Now I can understand what
Rosa has said and why Tsai Ing-wen, who won the recent presidential election
with a huge majority, has chosen to thank, of all countries, US and Japan in
her victory speech. Tsai, who is a former university professor, is the leader
of the Democratic Progressive Party (DPP). Isn’t this the party of Chen
Shui-bian, the disgraced ex-president of Taiwan?
DPP draws its support largely
from the locally born Taiwanese, who form the majority of the population now!
Kuomintang’s fraternizing with China is bad news to them now!
If I may paraphrase
Ching: The early settlers (from South China, mainly Ming-nan Fujianese and Hakkas) did identify themselves very
much as “Ming” Chinese. Unfortunately, under the Qing (Manchu) rule, they were
left much to their own devices. The island was ceded to Japan in 1895 after
China lost the Sino-Japanese War. The Republic of China (ROC) regained control of the island only
in 1945. But much “damage” had already been done during after this 50 year “absence”.
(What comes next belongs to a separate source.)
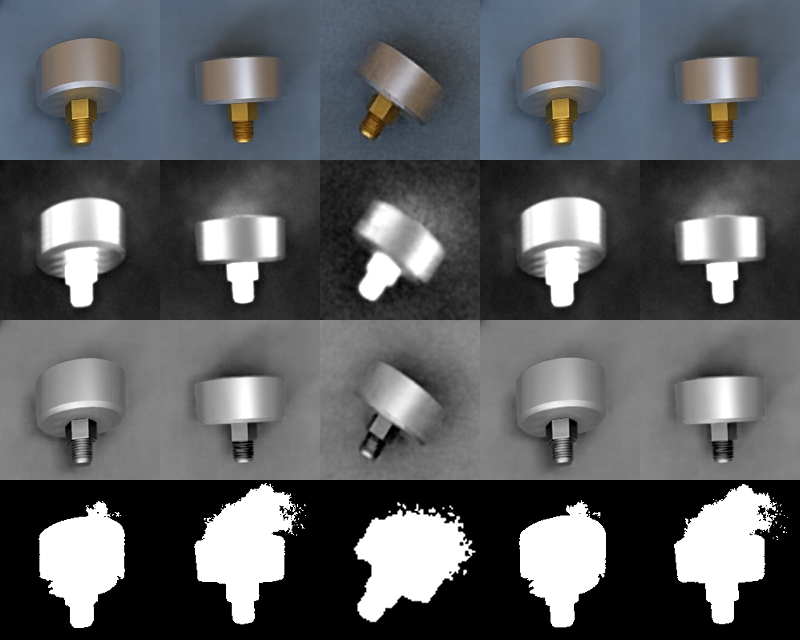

Even though the Taiwanese were not treated as equals, Japan did everything to “nipponise” Taiwanese whom the Japanese
considered were so culturally inferior that they might need 80 years to make
them “Japanese”. Much was also done by the colonial government to improve the
island. At the outset of World War II, many Taiwanese, especially the elites,
had already identified themselves as Japanese. Poverty and corruption were
rampant in the mainland; on the other hand, everything seemed “perfect’ in
Japan. Lee Teng Hui’s family were a case in point. The Stockholm syndrome[1]
ran its course!
The return of Taiwan
to ROC did not help much to reverse the course. After his defeat by Mao in
1949, Chiang Kai-sheik fled to Taiwan with some 2 million mainlanders. He ruled
the island with an iron fist. The mainlanders did not speak the local Ming-nan dialect; there was simply
little love between the two Han groups. When mainland China was still doing all
the sloganeering, Taiwan was already becoming a new economic tiger. Contempt
for the former was simply natural, hence the rise of DPP.
Come to think of it;
if Yuan had ruled China long enough, would Chinese-ness be different? And didn’t
Chinese wear pit-tails during the Machu rule?
Under a new environment,
isn’t a fact that ethnocentrism will begin to fade with the emergence
of second or third generations? Maybe the Jews are an exception - for obvious reasons.
[1] A phenomenon in which
hostages become empathetic toward their captors to the point of defending and
identifying themselves with the latter. Some of us may still remember the case
of heiress Patricia Hearst’s abduction and indoctrination by the Symbionese Liberation
Army and subsequent involvement in a bank robbery.